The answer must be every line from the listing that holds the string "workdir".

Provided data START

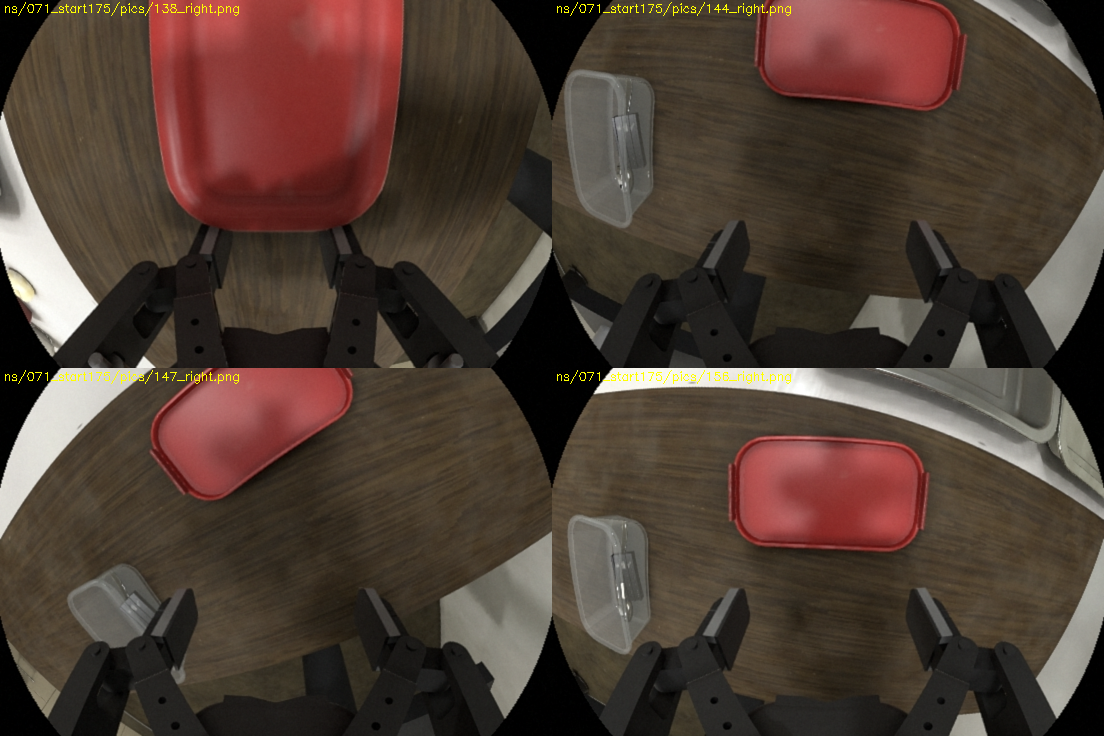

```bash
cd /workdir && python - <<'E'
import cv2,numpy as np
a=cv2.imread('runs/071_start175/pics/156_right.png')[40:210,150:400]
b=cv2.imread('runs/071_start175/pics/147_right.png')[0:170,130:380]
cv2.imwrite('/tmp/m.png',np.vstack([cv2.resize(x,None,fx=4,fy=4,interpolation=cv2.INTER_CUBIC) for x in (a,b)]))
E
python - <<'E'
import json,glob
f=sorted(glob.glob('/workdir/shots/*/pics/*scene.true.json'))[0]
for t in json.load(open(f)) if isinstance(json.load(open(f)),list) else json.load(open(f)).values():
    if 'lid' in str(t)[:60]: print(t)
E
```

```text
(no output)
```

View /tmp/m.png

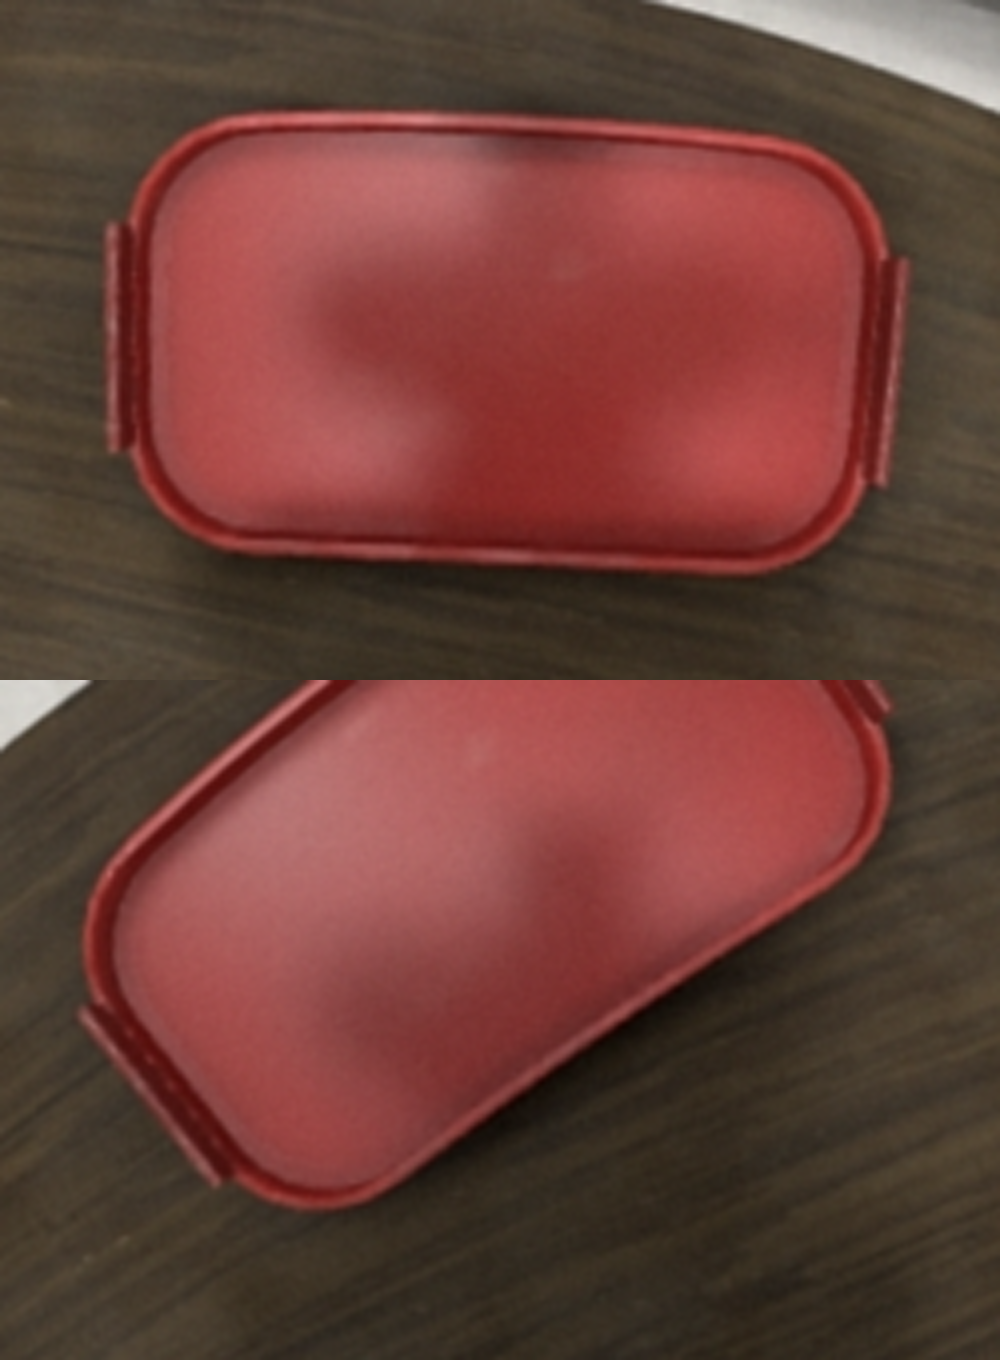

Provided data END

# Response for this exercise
cd /workdir && python - <<'E'
f=sorted(glob.glob('/workdir/shots/*/pics/*scene.true.json'))[0]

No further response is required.